The official manufacturing purchasing managers’ index (PMI) last month came in at 56.3, staying in the expansion zone for the 22nd month, but shedding 1.5 points from March, as mounting inflationary pressures and China’s COVID-19 lockdowns weighed on new orders and clouded the outlook, the Chung-Hua Institution for Economic Research (CIER, 中華經濟研究) said yesterday.
PMI data reflect the health of the manufacturing industry, with values larger than 50 suggesting expansion and scores lower than the threshold indicating contraction.
All manufacturing sectors reported that business improved last month, but were less upbeat about prospects as new orders posted their first decline in nearly two years, the monthly survey showed.
Photo: Clare Cheng, Taipei Times
“While generally positive, corporate managers voiced concern over steep production cost hikes in the wake of Russia’s invasion of Ukraine,” CIER president Chang Chuang-chang (張傳章) said, adding that China’s strict COVID-19 controls cramped demand and supply chain flows.

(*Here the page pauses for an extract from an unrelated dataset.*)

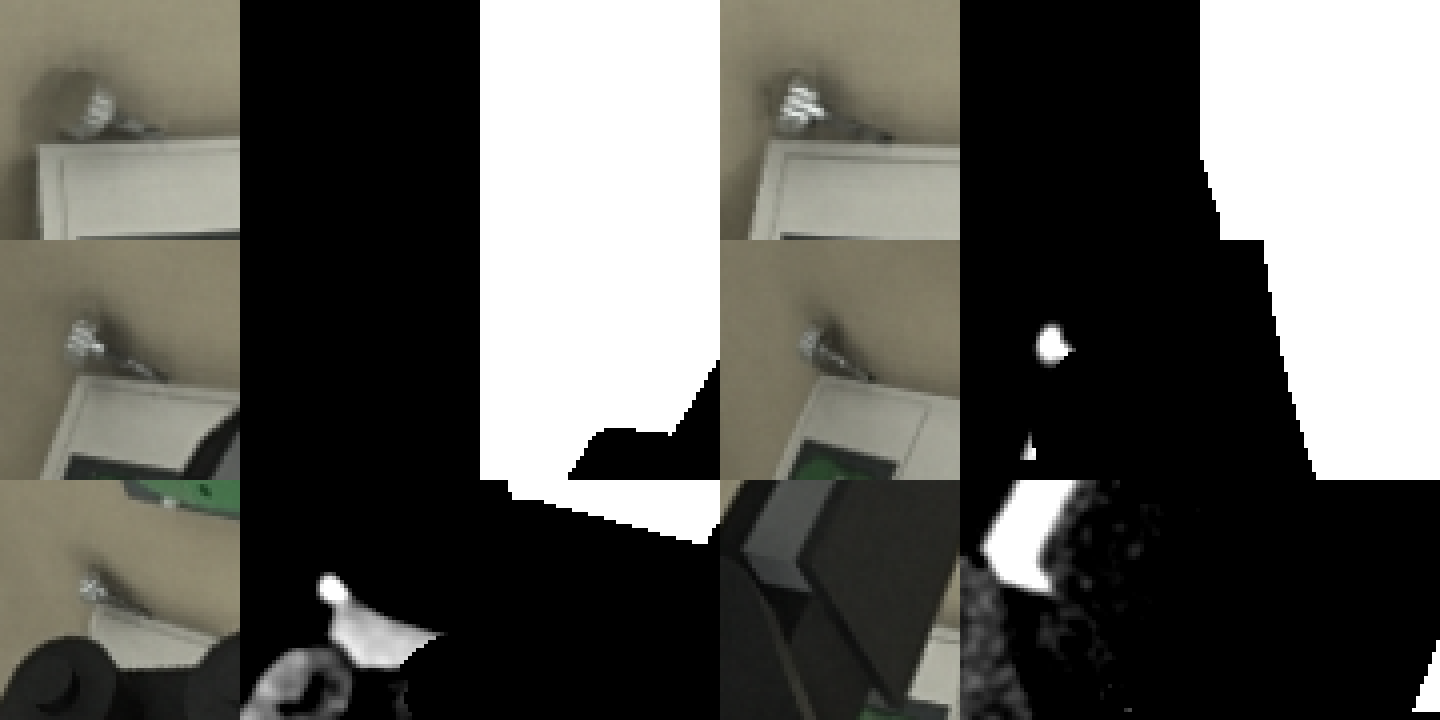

The critical measure on new orders shed 4.7 points to 47.7, the first time it fell below 50 in 21 months, as customers were hesitant about placing new orders in the face of uncertainty, the survey found.
The hesitance is especially obvious in the electronics sector, which saw new orders dive 10.1 points to 52.5, despite the advent of the high season, it showed.
The sub-index on industrial output lost 5 points to 50.2, while the reading on staffing expanded 0.5 points to 54.6, the survey showed.
Lockdowns in several cities in China drove up suppliers’ delivery time by 1.8 points to 67.4, CIER said, adding that raw material prices remained high at 84.1, although they eased by 3.4 points from one month earlier.
Manufacturers’ sentiment also weakened as the six-month outlook subsided 8 points to 52.9 last month, the lowest since July 2020. The sentiment at transportation tool makers, in particular, slid to 45.2 due to worsening component shortages, the survey found.
Among the six major industries in the PMI, the sub-indices for chemicals and biotechnology and basic raw material industries increased from a month earlier to 62.1 and 61.6 respectively, CIER said.
Meanwhile, the sub-indices for food and textiles, electronics/optoelectronics, electrical equipment and machinery, and transportation equipment rose to 59.6, 59.1, 58.1 and 56.2 respectively, it added.
The feeling of unease extended to non-manufacturing sectors.
The non-manufacturing index was resilient at 55.1, albeit down from 55.8 in March, with various sectors turning bearish about their outlook, a separate survey showed.
Apart from uncertainty abroad, companies reliant on domestic demand are taking another hard hit from a surge in infections of the Omicron variant of SARS-CoV-2, it said.
In the non-manufacturing index, the sub-index for new orders fell by 3.9 points from a month earlier to 52.8, while the sub-index on employment also dropped by 1.7 points to 53.1, while those for business activity and supplier delivery rose by 0.1 points and 2.6 points to 54.9 and 59.6, respectively, CIER said.
Hotels and restaurants, property builders and brokers, financial institutions, as well as wholesale operators, all share the dim view, Chang said, adding that their confidence was in free fall.